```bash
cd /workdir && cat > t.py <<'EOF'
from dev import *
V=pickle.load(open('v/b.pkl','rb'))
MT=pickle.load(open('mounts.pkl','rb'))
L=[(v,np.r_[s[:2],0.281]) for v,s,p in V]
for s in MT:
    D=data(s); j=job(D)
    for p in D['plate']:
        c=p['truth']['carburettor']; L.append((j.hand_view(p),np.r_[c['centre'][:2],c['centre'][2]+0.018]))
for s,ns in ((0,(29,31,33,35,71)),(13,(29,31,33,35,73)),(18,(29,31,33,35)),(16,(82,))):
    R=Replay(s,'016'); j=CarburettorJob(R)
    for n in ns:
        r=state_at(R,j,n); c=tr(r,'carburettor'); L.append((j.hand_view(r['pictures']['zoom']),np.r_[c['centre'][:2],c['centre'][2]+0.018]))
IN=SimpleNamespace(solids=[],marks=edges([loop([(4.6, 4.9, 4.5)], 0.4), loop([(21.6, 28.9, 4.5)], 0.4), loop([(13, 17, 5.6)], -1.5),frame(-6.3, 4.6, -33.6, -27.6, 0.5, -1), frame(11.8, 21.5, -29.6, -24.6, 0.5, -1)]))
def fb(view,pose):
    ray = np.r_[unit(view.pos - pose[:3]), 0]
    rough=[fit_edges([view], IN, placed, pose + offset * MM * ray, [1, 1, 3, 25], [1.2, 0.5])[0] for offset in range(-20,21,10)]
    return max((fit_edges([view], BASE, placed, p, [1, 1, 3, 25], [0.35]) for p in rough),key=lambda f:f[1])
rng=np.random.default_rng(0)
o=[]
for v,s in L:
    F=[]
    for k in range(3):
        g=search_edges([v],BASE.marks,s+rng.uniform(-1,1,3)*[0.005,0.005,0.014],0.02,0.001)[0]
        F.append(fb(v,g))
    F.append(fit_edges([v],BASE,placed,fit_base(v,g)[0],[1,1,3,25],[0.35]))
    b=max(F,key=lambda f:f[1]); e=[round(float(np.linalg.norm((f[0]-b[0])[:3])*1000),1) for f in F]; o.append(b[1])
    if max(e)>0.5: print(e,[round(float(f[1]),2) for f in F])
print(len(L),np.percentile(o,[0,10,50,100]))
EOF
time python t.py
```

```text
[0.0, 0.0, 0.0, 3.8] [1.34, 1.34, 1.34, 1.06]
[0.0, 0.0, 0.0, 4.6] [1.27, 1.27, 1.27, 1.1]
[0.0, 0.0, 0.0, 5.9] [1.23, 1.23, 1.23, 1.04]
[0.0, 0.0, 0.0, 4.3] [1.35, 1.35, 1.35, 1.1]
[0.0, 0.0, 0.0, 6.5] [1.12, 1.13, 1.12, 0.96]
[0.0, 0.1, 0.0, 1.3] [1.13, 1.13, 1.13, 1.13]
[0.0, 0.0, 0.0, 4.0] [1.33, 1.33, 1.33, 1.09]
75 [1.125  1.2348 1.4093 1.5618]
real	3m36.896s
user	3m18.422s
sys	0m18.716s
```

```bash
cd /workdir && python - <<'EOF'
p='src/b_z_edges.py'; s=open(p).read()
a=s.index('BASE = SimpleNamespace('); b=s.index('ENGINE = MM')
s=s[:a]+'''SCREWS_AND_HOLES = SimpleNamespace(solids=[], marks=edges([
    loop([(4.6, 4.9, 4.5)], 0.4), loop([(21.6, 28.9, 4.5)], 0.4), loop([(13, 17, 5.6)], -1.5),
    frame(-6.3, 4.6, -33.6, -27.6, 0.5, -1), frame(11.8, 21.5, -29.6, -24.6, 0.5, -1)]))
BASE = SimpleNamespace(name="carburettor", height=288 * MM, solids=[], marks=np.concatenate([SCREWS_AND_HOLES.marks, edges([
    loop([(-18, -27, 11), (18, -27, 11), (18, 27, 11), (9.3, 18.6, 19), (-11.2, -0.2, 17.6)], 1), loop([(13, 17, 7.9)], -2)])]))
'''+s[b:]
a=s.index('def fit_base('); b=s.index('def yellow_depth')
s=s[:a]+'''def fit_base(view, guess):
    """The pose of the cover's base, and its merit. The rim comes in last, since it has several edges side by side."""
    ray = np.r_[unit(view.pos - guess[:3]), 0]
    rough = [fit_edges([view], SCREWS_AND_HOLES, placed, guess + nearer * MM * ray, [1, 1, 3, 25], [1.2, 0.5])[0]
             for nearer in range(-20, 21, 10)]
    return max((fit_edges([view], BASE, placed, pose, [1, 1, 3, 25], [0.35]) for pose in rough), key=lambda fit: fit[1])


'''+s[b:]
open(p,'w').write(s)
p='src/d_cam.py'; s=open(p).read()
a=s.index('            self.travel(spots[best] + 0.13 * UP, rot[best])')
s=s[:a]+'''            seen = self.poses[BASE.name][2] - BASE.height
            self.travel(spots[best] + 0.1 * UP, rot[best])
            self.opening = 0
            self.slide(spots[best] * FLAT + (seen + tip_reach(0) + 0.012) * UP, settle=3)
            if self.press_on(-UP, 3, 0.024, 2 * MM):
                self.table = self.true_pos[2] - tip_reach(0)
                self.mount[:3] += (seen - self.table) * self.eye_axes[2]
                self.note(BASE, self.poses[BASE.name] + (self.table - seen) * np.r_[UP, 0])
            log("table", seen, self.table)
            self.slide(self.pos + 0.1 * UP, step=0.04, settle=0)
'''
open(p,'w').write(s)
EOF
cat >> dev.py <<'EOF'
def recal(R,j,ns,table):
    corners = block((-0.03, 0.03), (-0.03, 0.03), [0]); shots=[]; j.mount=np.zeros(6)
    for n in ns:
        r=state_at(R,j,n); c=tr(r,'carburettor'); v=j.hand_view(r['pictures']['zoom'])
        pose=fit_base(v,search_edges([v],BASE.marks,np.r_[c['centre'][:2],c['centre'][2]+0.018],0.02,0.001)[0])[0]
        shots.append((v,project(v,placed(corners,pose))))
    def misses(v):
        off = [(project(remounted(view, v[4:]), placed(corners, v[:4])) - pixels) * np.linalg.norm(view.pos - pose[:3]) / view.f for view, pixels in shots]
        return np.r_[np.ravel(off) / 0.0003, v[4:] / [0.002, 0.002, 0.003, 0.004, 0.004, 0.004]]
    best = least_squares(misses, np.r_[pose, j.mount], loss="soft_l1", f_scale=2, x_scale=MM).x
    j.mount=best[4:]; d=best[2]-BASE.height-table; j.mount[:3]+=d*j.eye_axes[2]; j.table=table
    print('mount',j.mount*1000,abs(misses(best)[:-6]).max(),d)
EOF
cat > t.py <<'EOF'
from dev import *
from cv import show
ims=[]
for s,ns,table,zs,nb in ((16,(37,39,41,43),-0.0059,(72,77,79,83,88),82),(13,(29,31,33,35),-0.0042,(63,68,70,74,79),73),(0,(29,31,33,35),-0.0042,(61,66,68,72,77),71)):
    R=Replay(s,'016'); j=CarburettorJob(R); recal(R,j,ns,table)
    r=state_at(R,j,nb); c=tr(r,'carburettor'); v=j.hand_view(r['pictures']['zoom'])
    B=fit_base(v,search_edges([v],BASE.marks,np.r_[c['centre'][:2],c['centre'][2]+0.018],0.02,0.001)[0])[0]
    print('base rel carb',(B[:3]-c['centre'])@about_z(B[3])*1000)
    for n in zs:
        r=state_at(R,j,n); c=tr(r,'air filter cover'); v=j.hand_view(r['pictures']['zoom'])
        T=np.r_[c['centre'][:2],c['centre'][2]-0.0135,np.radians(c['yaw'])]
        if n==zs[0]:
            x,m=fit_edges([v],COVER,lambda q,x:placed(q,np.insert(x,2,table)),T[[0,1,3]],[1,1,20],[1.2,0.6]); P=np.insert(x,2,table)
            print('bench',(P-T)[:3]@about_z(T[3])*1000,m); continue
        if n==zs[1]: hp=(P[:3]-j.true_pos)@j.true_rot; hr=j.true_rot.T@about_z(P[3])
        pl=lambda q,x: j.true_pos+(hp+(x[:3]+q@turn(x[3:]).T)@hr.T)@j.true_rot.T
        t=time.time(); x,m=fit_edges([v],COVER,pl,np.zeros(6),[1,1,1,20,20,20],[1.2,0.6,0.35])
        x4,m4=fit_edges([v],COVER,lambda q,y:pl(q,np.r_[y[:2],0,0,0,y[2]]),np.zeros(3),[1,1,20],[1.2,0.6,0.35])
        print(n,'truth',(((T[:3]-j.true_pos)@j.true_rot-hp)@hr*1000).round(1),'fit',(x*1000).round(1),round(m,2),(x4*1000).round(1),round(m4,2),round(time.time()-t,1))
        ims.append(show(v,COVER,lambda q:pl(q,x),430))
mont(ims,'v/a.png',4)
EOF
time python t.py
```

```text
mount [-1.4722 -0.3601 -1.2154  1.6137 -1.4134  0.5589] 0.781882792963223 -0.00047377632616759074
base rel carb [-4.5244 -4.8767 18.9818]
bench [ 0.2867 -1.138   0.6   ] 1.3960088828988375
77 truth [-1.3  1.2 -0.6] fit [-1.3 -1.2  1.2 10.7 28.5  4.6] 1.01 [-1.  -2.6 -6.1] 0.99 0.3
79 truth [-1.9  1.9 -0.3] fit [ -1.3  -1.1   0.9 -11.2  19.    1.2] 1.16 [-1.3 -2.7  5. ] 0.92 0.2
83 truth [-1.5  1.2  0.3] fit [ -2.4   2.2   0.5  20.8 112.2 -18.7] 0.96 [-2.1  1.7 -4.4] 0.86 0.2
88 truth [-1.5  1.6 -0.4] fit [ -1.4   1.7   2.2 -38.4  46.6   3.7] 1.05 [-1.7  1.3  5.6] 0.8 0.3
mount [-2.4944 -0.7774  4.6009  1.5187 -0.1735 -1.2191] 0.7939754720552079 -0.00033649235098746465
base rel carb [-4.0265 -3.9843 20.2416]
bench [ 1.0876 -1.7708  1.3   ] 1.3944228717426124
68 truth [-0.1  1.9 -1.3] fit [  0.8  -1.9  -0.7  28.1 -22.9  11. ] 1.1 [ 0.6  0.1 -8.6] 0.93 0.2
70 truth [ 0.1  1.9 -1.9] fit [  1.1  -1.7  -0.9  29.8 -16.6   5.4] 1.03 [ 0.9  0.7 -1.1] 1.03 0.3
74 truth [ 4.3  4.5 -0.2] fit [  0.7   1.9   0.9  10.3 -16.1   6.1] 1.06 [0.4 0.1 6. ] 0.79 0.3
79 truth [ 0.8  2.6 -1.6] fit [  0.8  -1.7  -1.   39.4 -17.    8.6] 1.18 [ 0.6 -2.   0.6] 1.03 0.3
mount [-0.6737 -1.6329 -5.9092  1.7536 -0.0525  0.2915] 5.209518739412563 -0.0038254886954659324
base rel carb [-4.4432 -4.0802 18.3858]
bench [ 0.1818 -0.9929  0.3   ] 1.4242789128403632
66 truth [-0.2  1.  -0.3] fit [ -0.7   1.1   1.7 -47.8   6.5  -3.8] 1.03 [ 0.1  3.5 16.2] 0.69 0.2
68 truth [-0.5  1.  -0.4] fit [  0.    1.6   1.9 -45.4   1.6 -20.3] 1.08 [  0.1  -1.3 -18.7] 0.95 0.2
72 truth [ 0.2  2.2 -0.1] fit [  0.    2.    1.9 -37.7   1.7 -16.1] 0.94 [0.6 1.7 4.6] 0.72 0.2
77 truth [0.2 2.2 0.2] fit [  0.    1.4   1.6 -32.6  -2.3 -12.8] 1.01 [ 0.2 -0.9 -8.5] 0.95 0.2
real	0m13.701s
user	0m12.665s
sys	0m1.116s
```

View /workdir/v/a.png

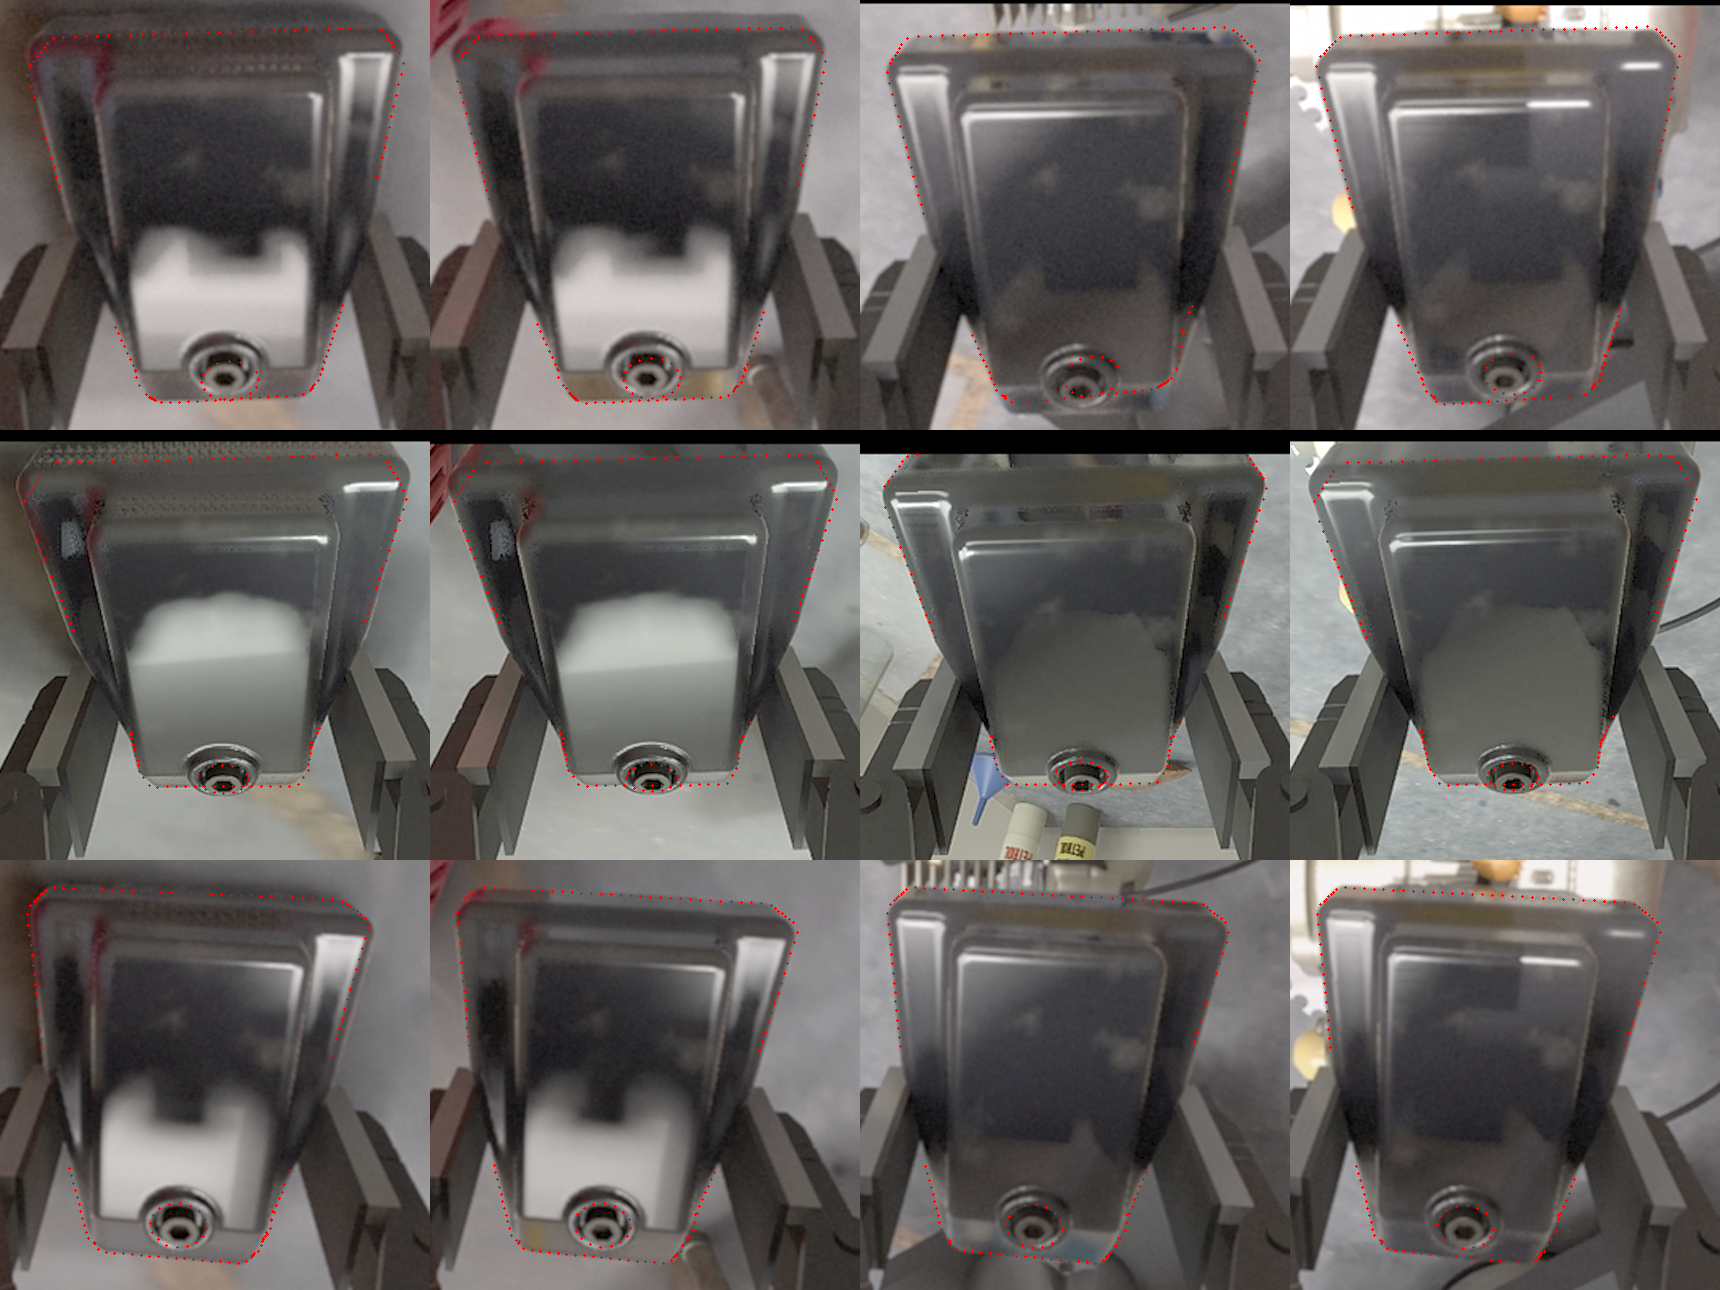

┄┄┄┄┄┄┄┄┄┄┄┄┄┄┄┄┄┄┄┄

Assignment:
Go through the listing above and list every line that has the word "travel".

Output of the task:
a=s.index('            self.travel(spots[best] + 0.13 * UP, rot[best])')
            self.travel(spots[best] + 0.1 * UP, rot[best])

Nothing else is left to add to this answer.